The Victorian era spanned the years 1837 to 1901. It was named for Queen Victoria, the English monarch who reigned during that period. Etiquette and tradition were extremely important aspects of Victorian society; they were thought to be essential in maintaining the status quo. A 19th century Victorian wedding involved many customs and traditions.
A 19th-century groom traditionally asked his potential bride's father for her hand in marriage. The father of the bride often held a dinner -- if permission was granted and the bride accepted -- to announce the couple's engagement. The couple wrote letters to friends and relatives to announce their betrothal. The bride and groom were not allowed to spend time together during the engagement without a chaperon.
Victorian wedding ceremonies were often held between 10 a.m. and 12 p.m. The bride chose the date of the wedding, according to tradition, because superstitions existed regarding the best and worst months and days to marry; these dates and times were often expressed in the form of rhymes.
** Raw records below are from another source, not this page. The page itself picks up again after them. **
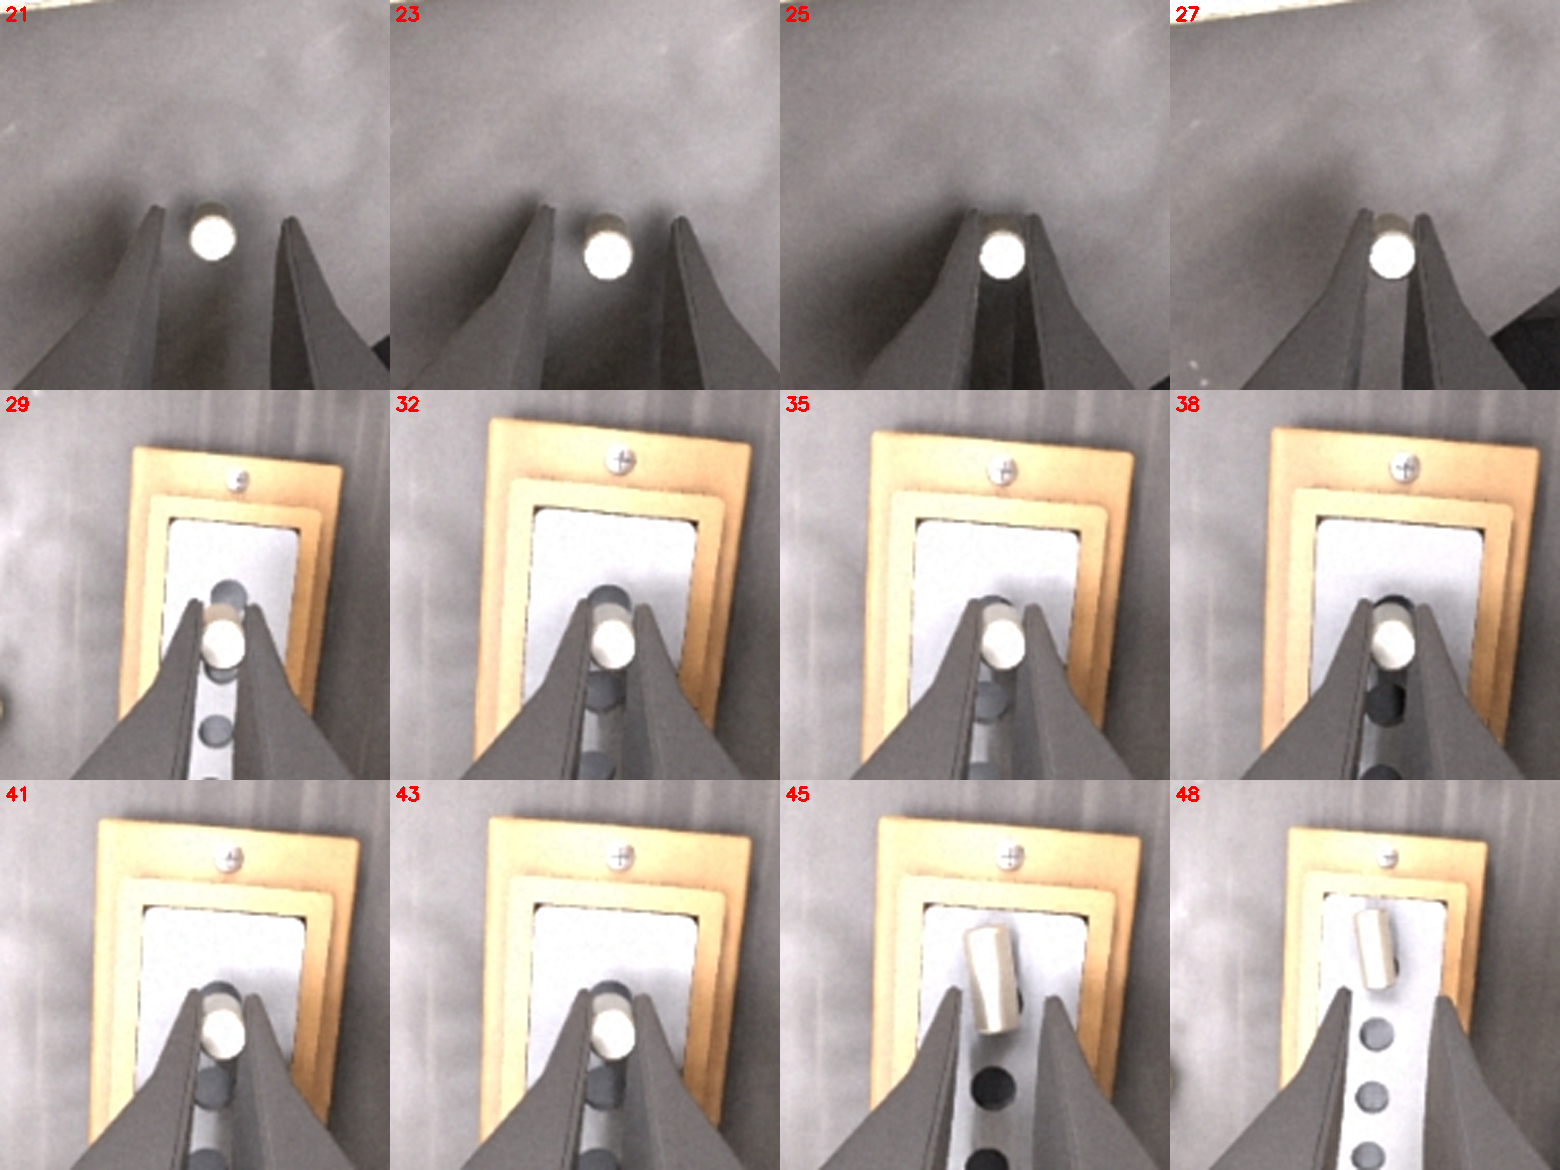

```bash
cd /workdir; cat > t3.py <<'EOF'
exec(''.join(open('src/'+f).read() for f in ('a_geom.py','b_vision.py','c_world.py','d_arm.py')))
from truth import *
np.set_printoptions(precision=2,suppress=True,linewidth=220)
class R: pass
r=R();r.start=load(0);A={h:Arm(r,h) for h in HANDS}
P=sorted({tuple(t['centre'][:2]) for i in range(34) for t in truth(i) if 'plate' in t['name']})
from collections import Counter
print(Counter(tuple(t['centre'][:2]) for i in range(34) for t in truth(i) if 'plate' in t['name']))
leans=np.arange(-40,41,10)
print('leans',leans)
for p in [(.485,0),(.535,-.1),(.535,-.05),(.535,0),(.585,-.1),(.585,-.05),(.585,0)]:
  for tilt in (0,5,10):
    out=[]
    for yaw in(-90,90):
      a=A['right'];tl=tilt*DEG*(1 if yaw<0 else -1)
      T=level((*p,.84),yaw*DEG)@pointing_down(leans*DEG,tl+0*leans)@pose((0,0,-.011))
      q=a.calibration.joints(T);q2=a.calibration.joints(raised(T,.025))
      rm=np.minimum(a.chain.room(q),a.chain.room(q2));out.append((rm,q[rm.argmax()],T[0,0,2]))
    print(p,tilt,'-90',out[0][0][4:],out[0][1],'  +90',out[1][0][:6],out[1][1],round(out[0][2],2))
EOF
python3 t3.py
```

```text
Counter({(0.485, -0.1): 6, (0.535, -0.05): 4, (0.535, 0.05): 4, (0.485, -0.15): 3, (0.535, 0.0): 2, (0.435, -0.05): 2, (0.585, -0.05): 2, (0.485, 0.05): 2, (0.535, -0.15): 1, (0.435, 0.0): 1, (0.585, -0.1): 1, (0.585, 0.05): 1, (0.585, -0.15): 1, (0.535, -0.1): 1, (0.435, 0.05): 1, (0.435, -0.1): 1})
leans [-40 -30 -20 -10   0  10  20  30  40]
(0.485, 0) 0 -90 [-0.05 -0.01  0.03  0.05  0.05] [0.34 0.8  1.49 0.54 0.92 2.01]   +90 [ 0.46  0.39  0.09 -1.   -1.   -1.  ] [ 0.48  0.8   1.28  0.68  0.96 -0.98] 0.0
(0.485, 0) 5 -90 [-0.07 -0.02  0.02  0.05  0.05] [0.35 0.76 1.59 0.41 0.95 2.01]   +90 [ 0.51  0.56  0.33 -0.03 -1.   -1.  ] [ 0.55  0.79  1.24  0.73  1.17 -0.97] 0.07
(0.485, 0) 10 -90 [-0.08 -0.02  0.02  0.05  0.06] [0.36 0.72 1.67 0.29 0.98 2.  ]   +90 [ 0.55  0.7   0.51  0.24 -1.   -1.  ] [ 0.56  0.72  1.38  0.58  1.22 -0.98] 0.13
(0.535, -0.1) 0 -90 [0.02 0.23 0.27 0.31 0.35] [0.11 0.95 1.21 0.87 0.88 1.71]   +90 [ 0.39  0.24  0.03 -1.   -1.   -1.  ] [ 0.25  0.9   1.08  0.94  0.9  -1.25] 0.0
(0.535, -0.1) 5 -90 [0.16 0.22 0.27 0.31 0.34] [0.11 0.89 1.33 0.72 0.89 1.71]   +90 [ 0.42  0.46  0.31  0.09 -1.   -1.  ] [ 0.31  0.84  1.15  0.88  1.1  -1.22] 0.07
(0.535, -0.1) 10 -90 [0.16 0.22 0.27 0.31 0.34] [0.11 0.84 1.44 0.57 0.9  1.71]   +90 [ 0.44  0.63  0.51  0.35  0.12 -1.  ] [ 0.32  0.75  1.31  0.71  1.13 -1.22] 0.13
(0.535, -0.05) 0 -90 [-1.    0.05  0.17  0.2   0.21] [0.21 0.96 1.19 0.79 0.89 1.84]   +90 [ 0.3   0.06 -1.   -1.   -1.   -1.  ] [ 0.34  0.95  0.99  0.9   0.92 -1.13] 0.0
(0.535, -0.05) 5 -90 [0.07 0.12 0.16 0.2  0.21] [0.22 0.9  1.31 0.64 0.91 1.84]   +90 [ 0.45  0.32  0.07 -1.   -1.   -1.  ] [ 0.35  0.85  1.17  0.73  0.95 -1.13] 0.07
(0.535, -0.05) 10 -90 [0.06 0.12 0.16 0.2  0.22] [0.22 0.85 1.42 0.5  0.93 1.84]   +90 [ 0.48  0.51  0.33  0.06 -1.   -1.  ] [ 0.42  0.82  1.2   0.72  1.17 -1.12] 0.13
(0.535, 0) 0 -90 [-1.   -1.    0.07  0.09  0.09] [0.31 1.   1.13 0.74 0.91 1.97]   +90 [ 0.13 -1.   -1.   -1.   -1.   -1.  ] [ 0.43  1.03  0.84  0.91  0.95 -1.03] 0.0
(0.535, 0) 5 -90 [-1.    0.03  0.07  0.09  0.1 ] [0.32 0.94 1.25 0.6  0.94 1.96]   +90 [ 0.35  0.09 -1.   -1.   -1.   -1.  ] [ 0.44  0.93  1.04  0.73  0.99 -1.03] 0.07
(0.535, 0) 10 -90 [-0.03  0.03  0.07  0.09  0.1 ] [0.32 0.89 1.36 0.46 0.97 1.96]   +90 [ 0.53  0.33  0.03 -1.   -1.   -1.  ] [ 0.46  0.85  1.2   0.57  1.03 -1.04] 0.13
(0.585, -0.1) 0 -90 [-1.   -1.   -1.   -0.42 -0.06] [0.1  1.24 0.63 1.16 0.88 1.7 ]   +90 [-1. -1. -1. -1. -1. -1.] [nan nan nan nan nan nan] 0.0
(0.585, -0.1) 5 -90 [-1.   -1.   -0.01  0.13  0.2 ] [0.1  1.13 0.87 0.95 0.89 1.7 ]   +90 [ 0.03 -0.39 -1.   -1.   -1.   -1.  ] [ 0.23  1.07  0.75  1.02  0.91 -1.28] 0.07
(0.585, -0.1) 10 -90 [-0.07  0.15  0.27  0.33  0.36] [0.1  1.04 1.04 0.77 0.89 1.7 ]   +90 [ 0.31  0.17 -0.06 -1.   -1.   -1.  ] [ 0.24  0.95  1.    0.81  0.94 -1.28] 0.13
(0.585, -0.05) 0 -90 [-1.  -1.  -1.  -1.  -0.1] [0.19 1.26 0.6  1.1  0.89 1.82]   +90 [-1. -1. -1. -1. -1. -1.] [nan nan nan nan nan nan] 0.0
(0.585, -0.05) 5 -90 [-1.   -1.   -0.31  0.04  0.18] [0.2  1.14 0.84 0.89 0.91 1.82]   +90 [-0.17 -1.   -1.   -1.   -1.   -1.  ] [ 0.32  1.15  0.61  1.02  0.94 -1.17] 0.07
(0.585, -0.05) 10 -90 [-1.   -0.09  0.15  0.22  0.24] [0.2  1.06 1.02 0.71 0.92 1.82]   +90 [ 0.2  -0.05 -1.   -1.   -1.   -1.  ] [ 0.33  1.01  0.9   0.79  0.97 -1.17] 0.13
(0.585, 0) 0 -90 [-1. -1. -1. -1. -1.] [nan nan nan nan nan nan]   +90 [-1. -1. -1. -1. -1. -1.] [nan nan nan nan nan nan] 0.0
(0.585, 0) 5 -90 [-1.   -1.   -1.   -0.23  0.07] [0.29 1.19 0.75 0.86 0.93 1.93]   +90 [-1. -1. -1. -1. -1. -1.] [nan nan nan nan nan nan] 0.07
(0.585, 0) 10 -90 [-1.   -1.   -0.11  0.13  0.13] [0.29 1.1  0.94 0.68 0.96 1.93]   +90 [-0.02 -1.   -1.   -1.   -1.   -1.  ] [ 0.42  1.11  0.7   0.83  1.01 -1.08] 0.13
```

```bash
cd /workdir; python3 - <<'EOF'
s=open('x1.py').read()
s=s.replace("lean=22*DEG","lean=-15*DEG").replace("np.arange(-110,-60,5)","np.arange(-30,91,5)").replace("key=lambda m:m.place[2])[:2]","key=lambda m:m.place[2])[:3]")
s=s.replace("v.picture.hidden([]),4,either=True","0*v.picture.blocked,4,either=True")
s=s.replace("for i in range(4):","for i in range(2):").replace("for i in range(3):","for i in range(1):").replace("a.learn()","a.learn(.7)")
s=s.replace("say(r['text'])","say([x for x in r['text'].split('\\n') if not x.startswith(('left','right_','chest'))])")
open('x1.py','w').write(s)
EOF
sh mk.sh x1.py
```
The 19th-century wedding ceremony normally took place in a church, but was sometimes held at home.
A wedding breakfast was often held as a Victorian wedding reception; this was due to the early hour at which the ceremony was held. The bride stood in a special corner where she greeted the guests. All guests greeted the bride first, unless they were not acquainted. The wedding cake was served at the reception. It was customary for the bride to cut the cake alone, and to save a piece that represented fidelity.
The bride traditionally took a female companion with her on the honeymoon. The best man was the only person who knew where the bride and groom were going; he took the couple's luggage to the train station, or loaded it in a vehicle. The groom carried the bride over the threshold of the couple's new house. It was viewed as a bad omen for the marriage if the bride stumbled.